In a drawback to its international expansion plans, a Six Flags theme park that was supposed to open late next year in Dubai is now under review by its struggling owner, executives from Six Flags Entertainment said Wednesday.
DXB Entertainments, which owns the Dubai Parks and Resorts complex where the new Six Flags is under construction, has posted losses as attendance failed to meet expectations. The resort already includes a Legoland, water park, and theme parks based on Hollywood and Bollywood films.
Wednesday was the first time Six Flags officials addressed what that could mean to the project — though they had few details other than saying that an on-time opening in 2019 was unlikely. Executives addressed the issue during an earnings call that included a few pieces of bad news; shares fell 16 percent.
“We cannot speak for our partner,” said Jim Reid-Anderson, president and CEO of Six Flags Entertainment. “They’re trying to work through what they do next. We don’t have an answer. I wish I could give you an answer to say, ‘This is what will happen.'”
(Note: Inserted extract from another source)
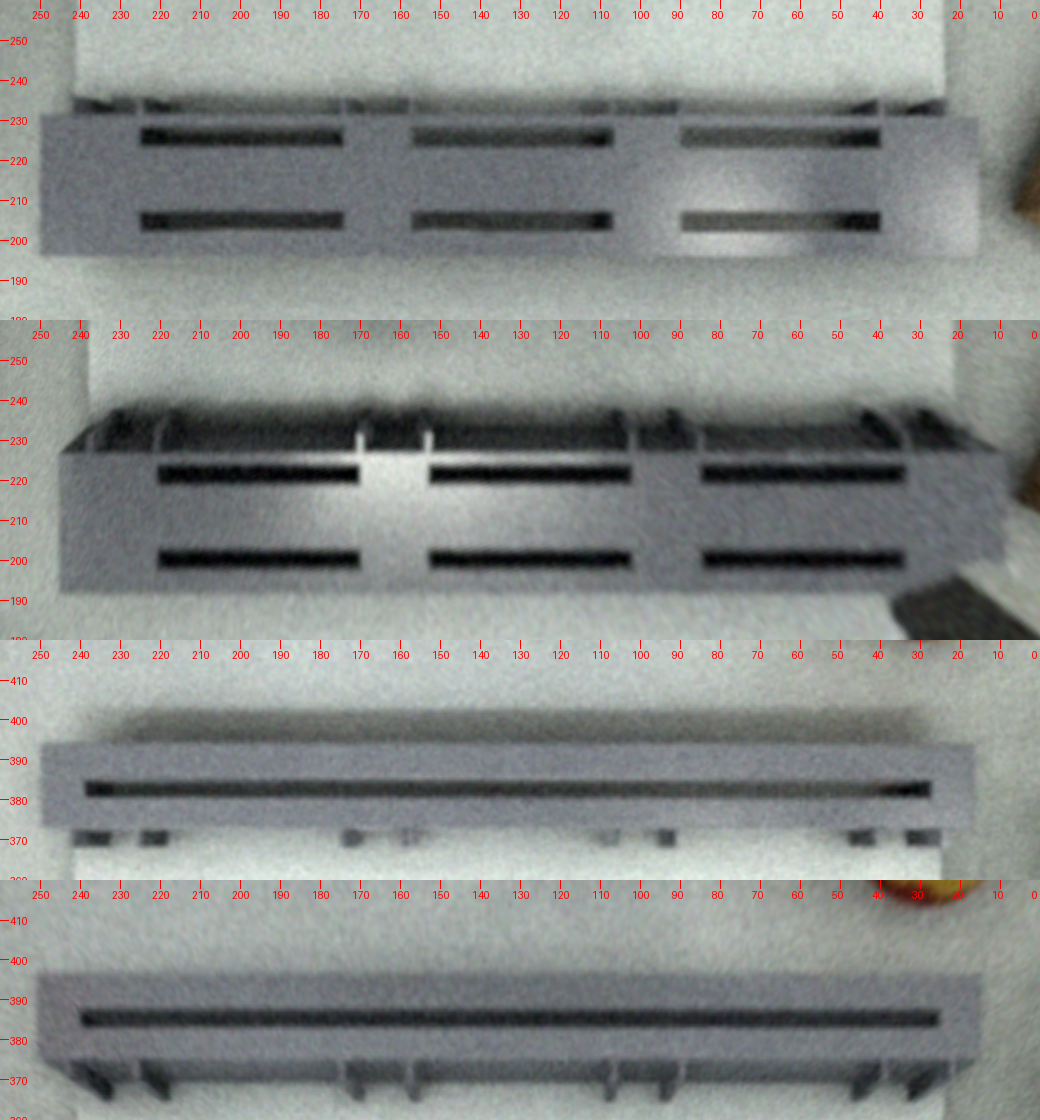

Reid-Anderson and Chief Financial Officer Marshall Barber said the Dubai operator is up-to-date on payments to Six Flags. The company has said in the past that international licensing fees, one of its key growth initiatives, represent $5 million to $10 million a year in earnings before a park opens and $10 million to $20 million a year once parks are operating.
The Dubai park would fall on the low end of that range, Reid-Anderson said.
“The risk, for us, is minimal,” he said. “And I would tell you that this was our smallest park in terms of our expectations with regard to revenue and [earnings before interest, taxes, depreciation, and amortization], in terms of the outlook. So whilst we would never want the park not to go ahead, if it happens, it’s something we would manage through very
This isn’t the first hurdle on the path to international expansion. DXB Entertainments was in arrears on payments earlier this year, and a project with partners in Vietnam ran into trouble last year. Projects in China and Saudi Arabia are still moving forward to open over the next few years.
“Our strategy remains an important opportunity for the long term,” Barber said. “There’s always a potential for short-term challenges when working in emerging markets.”
The Dubai discussion came as the Texas-based theme park operator reported that third-quarter revenue increased 7 percent year-over-year to $620 million, driven in part by a 5 percent jump in attendance. During the quarter that ended Sept. 30, 13.6 million people visited the company’s 25 parks, including five that were recently acquired.
Also fueling growth: revenue for international agreements, which increased 42 percent to nearly $36 million.
Profit increased 2 percent to $3 million, while earnings before interest, taxes, depreciation, and amortization — called EBITDA — was up 2 percent to $307 million.
‘Slammed by Weather’
Despite the increases, Reid-Anderson said bad weather was a “net drag” on attendance during the quarter, estimating that hundreds of thousands of visits were lost.
He cited “the worst third-quarter weather” in his nine years at the company as a reason for the sluggish growth in earnings, which missed analyst expectations. The company also said meeting its goal of $600 million in modified earnings this year would be “more challenging” due to the weather hit.
Shares fell 16 percent to close at $53.30 Wednesday.
“I feel like we have been slammed by weather,” Reid-Anderson said. “We have the right imperative. I wouldn’t change a single thing in terms of what we’re doing. … But it’s
realistic to say that the growth to date in EBITDA hasn’t been at the level that we would’ve liked to have if weather had cooperated.”
Barber said the operator’s fundamental growth drivers were still sound and pointed out that revenue and adjusted earnings had reached record levels for the first nine months of the year.
“We’re doing what we need to do to drive the business,” he said. “And the weather will improve. It’s not going to be worse than average forever.”